According to police, on two different occasions prior to his death, Lee had been charged for destroying property of people who were not targets of his sting operations, and in one instance he had accused an innocent person of being a sexual predator. A CNN article described some videos published by Lee on social media as appearing to show him "engaging in violent confrontations with alleged predators". In one video, Lee flattened a person's tires to prevent them from driving away. Lee began conducting sting operations after working with DAP in 2020; he was involved in a sting operation with other DAP vigilantes prior to the shooting in March 2023. Lee cited Dads Against Predators, as well as the television series To Catch a Predator, as inspiration for his operations.

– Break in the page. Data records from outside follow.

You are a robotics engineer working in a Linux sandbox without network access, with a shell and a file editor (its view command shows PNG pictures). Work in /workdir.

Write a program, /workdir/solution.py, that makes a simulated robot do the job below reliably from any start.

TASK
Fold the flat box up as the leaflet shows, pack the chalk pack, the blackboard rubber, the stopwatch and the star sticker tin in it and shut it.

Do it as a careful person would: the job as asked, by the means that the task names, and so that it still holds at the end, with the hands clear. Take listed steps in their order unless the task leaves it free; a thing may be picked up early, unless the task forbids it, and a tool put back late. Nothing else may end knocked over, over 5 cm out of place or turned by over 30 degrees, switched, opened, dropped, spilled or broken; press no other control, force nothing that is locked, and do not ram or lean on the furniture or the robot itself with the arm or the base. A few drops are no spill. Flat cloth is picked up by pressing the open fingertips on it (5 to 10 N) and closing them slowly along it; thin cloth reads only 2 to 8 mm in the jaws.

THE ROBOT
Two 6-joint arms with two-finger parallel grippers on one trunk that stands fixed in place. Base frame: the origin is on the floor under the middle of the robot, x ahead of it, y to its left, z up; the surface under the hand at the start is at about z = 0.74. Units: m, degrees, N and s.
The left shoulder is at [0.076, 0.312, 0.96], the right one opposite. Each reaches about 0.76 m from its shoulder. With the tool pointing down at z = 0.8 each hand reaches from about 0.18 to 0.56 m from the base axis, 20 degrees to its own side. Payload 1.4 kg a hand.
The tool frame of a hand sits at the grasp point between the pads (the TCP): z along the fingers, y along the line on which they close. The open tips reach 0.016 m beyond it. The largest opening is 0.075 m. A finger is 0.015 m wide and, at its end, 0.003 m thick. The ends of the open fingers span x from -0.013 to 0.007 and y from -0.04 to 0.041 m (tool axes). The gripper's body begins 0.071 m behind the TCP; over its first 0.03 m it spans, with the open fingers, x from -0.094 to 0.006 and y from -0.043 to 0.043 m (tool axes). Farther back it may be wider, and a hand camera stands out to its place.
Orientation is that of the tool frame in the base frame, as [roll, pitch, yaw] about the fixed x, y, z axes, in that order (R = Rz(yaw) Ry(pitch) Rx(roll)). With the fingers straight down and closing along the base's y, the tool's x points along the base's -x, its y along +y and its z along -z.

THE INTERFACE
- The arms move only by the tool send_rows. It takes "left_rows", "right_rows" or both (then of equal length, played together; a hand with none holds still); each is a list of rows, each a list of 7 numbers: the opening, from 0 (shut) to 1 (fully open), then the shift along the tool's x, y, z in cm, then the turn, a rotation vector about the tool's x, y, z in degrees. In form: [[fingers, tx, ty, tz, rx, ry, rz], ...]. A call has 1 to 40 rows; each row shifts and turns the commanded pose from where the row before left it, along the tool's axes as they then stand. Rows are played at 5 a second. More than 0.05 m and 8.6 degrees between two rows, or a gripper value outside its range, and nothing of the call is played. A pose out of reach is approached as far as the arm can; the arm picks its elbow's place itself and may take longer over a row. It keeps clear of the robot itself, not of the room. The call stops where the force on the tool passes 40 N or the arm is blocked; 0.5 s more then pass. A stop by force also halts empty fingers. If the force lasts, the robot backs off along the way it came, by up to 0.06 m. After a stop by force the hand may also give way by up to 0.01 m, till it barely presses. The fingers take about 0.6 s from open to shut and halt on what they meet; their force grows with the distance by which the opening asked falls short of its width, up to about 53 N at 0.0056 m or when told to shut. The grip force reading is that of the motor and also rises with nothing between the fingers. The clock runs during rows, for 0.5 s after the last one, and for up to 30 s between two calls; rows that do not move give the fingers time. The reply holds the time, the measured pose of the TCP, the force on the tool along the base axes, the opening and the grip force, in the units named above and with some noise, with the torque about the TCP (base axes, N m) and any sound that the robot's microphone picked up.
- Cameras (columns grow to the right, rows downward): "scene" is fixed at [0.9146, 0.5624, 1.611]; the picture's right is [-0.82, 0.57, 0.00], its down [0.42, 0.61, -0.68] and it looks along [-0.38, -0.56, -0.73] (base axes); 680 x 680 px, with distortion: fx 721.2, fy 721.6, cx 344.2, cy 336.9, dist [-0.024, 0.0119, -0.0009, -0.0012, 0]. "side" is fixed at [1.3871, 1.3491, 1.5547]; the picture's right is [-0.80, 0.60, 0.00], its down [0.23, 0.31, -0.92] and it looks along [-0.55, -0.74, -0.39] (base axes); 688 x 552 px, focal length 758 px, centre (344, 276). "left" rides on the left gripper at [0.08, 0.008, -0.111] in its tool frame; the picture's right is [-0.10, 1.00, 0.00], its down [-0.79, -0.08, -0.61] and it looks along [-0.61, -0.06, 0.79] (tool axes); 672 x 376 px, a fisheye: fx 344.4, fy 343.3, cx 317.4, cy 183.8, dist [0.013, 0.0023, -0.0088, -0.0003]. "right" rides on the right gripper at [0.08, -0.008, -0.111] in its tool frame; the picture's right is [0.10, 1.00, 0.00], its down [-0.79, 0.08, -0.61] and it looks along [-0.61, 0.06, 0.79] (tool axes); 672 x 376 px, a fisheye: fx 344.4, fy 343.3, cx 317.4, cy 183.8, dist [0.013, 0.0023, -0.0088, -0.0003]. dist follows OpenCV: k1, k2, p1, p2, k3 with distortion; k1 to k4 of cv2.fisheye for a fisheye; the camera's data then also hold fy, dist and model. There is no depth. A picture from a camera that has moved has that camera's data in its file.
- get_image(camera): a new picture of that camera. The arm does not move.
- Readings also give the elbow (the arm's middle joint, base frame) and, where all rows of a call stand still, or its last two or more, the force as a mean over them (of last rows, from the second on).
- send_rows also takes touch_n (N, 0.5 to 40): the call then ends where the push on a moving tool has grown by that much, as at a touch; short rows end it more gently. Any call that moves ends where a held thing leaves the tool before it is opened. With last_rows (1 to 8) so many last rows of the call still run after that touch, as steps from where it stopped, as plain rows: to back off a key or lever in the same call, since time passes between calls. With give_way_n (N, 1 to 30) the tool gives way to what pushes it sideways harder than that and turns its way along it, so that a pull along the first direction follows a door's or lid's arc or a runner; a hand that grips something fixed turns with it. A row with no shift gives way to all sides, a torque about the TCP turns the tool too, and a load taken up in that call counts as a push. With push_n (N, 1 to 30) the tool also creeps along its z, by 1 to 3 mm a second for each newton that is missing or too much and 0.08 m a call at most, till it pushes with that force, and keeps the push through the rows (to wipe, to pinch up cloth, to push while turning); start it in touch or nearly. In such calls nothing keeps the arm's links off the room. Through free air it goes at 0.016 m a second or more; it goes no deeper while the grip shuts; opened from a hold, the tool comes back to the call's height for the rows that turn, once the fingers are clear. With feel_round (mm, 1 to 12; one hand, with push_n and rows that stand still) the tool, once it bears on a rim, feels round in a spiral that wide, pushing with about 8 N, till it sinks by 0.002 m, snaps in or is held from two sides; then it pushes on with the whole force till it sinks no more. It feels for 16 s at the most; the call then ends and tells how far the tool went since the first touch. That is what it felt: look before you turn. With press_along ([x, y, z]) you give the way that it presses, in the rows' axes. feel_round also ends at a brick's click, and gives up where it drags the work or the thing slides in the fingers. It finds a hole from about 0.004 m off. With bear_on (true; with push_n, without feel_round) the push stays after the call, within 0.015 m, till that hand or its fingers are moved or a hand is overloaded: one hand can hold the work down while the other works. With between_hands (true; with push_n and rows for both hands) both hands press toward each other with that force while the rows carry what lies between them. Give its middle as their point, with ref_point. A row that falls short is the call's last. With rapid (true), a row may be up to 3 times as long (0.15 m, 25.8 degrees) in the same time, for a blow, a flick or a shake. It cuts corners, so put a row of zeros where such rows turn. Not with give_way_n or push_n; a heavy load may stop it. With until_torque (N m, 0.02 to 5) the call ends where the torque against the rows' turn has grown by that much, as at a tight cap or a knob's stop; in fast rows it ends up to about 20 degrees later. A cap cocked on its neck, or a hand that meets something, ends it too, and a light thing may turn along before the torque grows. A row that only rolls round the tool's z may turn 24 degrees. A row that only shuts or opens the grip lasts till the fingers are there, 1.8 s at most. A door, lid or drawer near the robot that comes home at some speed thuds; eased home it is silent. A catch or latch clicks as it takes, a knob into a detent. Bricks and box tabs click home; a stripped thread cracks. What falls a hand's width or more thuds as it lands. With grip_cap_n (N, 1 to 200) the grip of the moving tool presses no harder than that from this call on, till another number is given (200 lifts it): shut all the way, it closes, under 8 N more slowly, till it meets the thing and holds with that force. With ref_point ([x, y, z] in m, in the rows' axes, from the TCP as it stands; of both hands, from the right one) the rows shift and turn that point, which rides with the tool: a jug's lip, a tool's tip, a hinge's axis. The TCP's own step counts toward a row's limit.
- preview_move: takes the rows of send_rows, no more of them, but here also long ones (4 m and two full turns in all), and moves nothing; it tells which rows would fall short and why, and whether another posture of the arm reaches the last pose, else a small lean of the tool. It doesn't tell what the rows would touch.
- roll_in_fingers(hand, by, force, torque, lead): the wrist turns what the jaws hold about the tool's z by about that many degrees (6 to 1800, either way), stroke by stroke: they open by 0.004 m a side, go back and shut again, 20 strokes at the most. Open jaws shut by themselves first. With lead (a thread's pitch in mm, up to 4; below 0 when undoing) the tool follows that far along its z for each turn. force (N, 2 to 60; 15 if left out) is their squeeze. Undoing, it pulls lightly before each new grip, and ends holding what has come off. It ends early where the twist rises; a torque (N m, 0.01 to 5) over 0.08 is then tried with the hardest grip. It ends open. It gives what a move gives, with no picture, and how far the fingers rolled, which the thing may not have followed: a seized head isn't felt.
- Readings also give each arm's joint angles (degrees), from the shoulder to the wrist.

At the time of the shooting, the 16-year-old who fired at Lee was facing a charge of assault with intent to murder related to another shooting that took place in the same city on September 20.

=== 2022 Hanes Mall Boulevard shooting ===
On June 28, 2022, three members of Dads Against Predators were involved in a shooting at a Target store on Hanes Mall Boulevard, a shopping mall located in Winston-Salem, North Carolina. The alleged predator had proposed meeting at an abandoned quarry in the woods, but was convinced to meet at Target instead. According to police, three members of DAP lured a man to the Target store using a social media account, the target noticed a camera and lunged for it, causing the camera to drop, after which one vigilante assaulted the target. The target, who brought a gun with them to meet the underage girl, and a fight ensued, during which he shot one of the group's leaders, Carnicom, in the leg. The target of the vigilante group subsequently drove to a local hospital, where he was treated for minor head injuries.

In January 2023, the Winston-Salem Police Department issued an arrest warrant for each of the three vigilantes associated with the shooting. It also charged the man they had lured for carrying a concealed gun. The assistant chief of the Fremont Police Department stated that he was not surprised by the shooting because, he said, the organization had been banned from several Ohio stores due to their meet-ups often culminating in violence.

=== Jay Carnicom 2026 assault allegations ===
Jay Carnicom was charged by Clay County, Florida authorities in 2026 after a confrontation with an alleged predator turned violent. Police stated that Carnicom used excessive force during the incident, which included assaulting the individual and forcing them to eat cigarette butts.